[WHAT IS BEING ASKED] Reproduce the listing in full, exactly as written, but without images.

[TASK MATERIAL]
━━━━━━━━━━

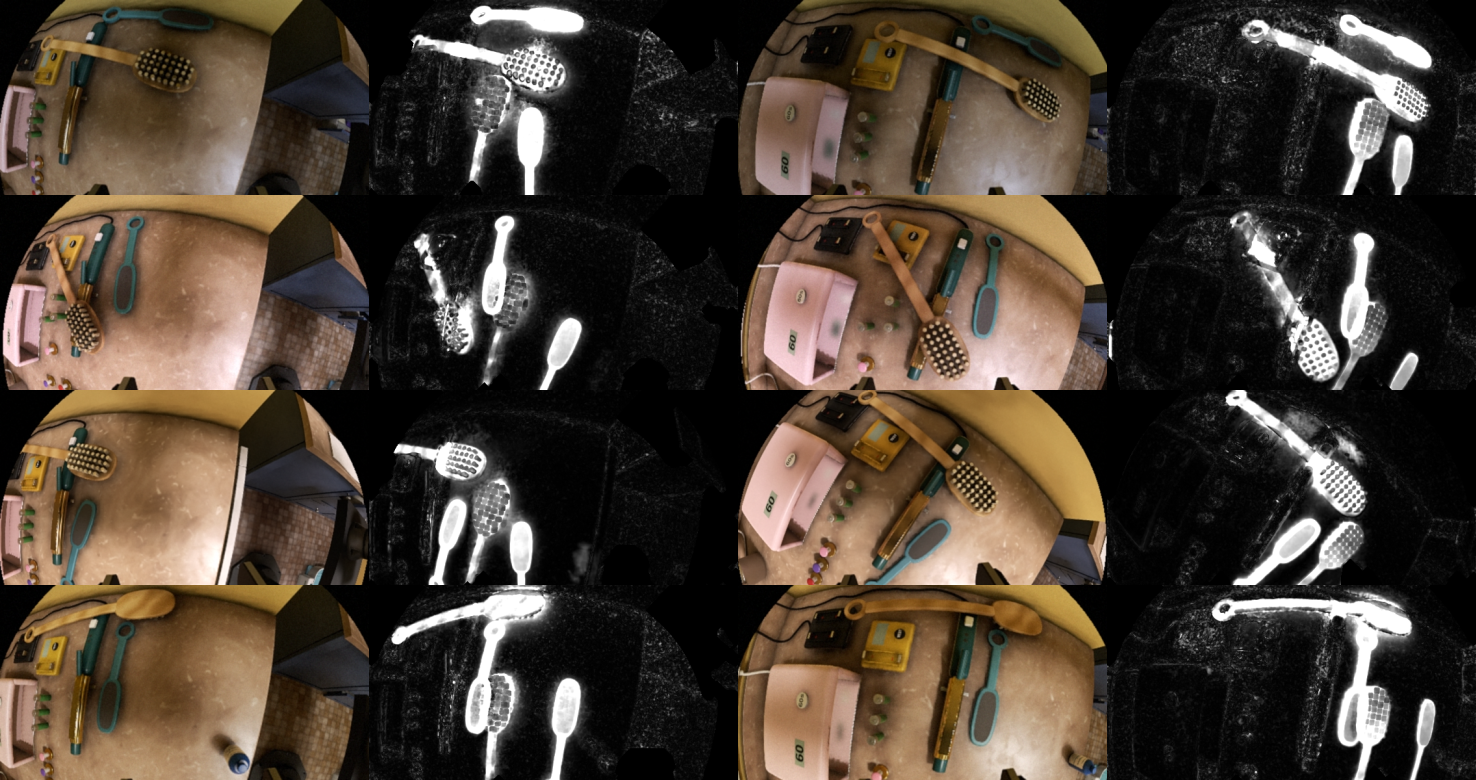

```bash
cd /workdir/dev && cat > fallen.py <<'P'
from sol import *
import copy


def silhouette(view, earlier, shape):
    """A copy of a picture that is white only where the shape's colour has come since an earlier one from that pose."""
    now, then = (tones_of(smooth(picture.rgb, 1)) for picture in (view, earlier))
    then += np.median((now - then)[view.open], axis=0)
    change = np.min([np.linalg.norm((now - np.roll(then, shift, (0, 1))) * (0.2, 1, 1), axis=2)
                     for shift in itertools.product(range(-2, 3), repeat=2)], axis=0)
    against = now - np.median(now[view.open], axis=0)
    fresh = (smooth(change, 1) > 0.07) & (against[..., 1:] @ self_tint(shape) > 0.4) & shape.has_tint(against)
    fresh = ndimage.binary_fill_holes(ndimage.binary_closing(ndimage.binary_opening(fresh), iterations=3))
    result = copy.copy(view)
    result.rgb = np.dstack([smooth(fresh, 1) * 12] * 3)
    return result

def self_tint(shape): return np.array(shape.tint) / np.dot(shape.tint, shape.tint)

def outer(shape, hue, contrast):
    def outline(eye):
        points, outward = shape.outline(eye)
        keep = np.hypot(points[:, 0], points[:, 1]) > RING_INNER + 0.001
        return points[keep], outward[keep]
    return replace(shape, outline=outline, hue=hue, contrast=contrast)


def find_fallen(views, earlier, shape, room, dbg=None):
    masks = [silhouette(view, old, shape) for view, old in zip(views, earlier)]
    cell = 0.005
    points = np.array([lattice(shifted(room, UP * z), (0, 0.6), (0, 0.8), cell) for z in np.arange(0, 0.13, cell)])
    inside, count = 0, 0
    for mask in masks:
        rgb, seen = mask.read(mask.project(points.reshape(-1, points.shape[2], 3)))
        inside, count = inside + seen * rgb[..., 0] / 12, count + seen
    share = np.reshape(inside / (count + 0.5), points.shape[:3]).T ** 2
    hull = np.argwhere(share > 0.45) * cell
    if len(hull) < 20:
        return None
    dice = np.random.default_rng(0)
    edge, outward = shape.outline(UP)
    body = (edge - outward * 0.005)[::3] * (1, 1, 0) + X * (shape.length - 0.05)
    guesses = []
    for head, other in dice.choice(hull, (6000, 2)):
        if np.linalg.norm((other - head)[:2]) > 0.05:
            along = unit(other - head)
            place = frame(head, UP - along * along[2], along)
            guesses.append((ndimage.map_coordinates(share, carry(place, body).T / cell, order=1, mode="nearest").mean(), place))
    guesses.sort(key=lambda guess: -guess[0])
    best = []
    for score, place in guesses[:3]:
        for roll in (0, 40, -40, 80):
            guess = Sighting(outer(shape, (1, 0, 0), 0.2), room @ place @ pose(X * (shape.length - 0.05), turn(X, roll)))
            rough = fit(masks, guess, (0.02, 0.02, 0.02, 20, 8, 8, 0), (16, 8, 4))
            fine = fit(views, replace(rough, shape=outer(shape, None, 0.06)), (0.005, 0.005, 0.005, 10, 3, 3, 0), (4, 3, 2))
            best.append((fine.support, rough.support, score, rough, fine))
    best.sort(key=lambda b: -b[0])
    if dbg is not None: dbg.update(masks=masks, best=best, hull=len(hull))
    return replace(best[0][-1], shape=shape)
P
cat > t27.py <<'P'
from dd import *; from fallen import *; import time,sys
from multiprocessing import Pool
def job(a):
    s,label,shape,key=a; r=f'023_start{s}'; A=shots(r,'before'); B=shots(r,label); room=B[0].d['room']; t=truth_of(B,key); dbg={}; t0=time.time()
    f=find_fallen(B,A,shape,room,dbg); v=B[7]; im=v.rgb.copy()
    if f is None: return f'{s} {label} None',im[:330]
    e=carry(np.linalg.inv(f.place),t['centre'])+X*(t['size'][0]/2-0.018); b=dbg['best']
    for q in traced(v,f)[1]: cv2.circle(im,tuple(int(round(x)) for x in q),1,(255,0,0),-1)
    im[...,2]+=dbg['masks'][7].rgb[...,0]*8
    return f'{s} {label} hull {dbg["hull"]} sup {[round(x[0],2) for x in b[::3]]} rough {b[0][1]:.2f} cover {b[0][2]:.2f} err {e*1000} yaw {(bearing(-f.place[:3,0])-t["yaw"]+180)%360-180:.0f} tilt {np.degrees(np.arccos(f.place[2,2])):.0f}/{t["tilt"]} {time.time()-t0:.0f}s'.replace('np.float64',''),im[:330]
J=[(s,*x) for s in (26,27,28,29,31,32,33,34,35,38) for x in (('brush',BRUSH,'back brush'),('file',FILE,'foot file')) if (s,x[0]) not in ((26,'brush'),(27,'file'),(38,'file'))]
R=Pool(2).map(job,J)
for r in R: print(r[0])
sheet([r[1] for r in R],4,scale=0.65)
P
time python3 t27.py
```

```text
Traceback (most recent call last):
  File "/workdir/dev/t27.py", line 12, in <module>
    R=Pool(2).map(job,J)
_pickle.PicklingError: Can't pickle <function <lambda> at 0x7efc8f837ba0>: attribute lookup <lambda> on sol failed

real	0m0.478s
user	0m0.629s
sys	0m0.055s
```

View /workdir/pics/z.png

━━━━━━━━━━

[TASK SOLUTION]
```bash
cd /workdir/dev && cat > fallen.py <<'P'
from sol import *
import copy


def silhouette(view, earlier, shape):
    """A copy of a picture that is white only where the shape's colour has come since an earlier one from that pose."""
    now, then = (tones_of(smooth(picture.rgb, 1)) for picture in (view, earlier))
    then += np.median((now - then)[view.open], axis=0)
    change = np.min([np.linalg.norm((now - np.roll(then, shift, (0, 1))) * (0.2, 1, 1), axis=2)
                     for shift in itertools.product(range(-2, 3), repeat=2)], axis=0)
    against = now - np.median(now[view.open], axis=0)
    fresh = (smooth(change, 1) > 0.07) & (against[..., 1:] @ self_tint(shape) > 0.4) & shape.has_tint(against)
    fresh = ndimage.binary_fill_holes(ndimage.binary_closing(ndimage.binary_opening(fresh), iterations=3))
    result = copy.copy(view)
    result.rgb = np.dstack([smooth(fresh, 1) * 12] * 3)
    return result

def self_tint(shape): return np.array(shape.tint) / np.dot(shape.tint, shape.tint)

def outer(shape, hue, contrast):
    def outline(eye):
        points, outward = shape.outline(eye)
        keep = np.hypot(points[:, 0], points[:, 1]) > RING_INNER + 0.001
        return points[keep], outward[keep]
    return replace(shape, outline=outline, hue=hue, contrast=contrast)


def find_fallen(views, earlier, shape, room, dbg=None):
    masks = [silhouette(view, old, shape) for view, old in zip(views, earlier)]
    cell = 0.005
    points = np.array([lattice(shifted(room, UP * z), (0, 0.6), (0, 0.8), cell) for z in np.arange(0, 0.13, cell)])
    inside, count = 0, 0
    for mask in masks:
        rgb, seen = mask.read(mask.project(points.reshape(-1, points.shape[2], 3)))
        inside, count = inside + seen * rgb[..., 0] / 12, count + seen
    share = np.reshape(inside / (count + 0.5), points.shape[:3]).T ** 2
    hull = np.argwhere(share > 0.45) * cell
    if len(hull) < 20:
        return None
    dice = np.random.default_rng(0)
    edge, outward = shape.outline(UP)
    body = (edge - outward * 0.005)[::3] * (1, 1, 0) + X * (shape.length - 0.05)
    guesses = []
    for head, other in dice.choice(hull, (6000, 2)):
        if np.linalg.norm((other - head)[:2]) > 0.05:
            along = unit(other - head)
            place = frame(head, UP - along * along[2], along)
            guesses.append((ndimage.map_coordinates(share, carry(place, body).T / cell, order=1, mode="nearest").mean(), place))
    guesses.sort(key=lambda guess: -guess[0])
    best = []
    for score, place in guesses[:3]:
        for roll in (0, 40, -40, 80):
            guess = Sighting(outer(shape, (1, 0, 0), 0.2), room @ place @ pose(X * (shape.length - 0.05), turn(X, roll)))
            rough = fit(masks, guess, (0.02, 0.02, 0.02, 20, 8, 8, 0), (16, 8, 4))
            fine = fit(views, replace(rough, shape=outer(shape, None, 0.06)), (0.005, 0.005, 0.005, 10, 3, 3, 0), (4, 3, 2))
            best.append((fine.support, rough.support, score, rough, fine))
    best.sort(key=lambda b: -b[0])
    if dbg is not None: dbg.update(masks=masks, best=best, hull=len(hull))
    return replace(best[0][-1], shape=shape)
P
cat > t27.py <<'P'
from dd import *; from fallen import *; import time,sys
from multiprocessing import Pool
def job(a):
    s,label,shape,key=a; r=f'023_start{s}'; A=shots(r,'before'); B=shots(r,label); room=B[0].d['room']; t=truth_of(B,key); dbg={}; t0=time.time()
    f=find_fallen(B,A,shape,room,dbg); v=B[7]; im=v.rgb.copy()
    if f is None: return f'{s} {label} None',im[:330]
    e=carry(np.linalg.inv(f.place),t['centre'])+X*(t['size'][0]/2-0.018); b=dbg['best']
    for q in traced(v,f)[1]: cv2.circle(im,tuple(int(round(x)) for x in q),1,(255,0,0),-1)
    im[...,2]+=dbg['masks'][7].rgb[...,0]*8
    return f'{s} {label} hull {dbg["hull"]} sup {[round(x[0],2) for x in b[::3]]} rough {b[0][1]:.2f} cover {b[0][2]:.2f} err {e*1000} yaw {(bearing(-f.place[:3,0])-t["yaw"]+180)%360-180:.0f} tilt {np.degrees(np.arccos(f.place[2,2])):.0f}/{t["tilt"]} {time.time()-t0:.0f}s'.replace('np.float64',''),im[:330]
J=[(s,*x) for s in (26,27,28,29,31,32,33,34,35,38) for x in (('brush',BRUSH,'back brush'),('file',FILE,'foot file')) if (s,x[0]) not in ((26,'brush'),(27,'file'),(38,'file'))]
R=Pool(2).map(job,J)
for r in R: print(r[0])
sheet([r[1] for r in R],4,scale=0.65)
P
time python3 t27.py
```

```text
Traceback (most recent call last):
  File "/workdir/dev/t27.py", line 12, in <module>
    R=Pool(2).map(job,J)
_pickle.PicklingError: Can't pickle <function <lambda> at 0x7efc8f837ba0>: attribute lookup <lambda> on sol failed

real	0m0.478s
user	0m0.629s
sys	0m0.055s
```

View /workdir/pics/z.png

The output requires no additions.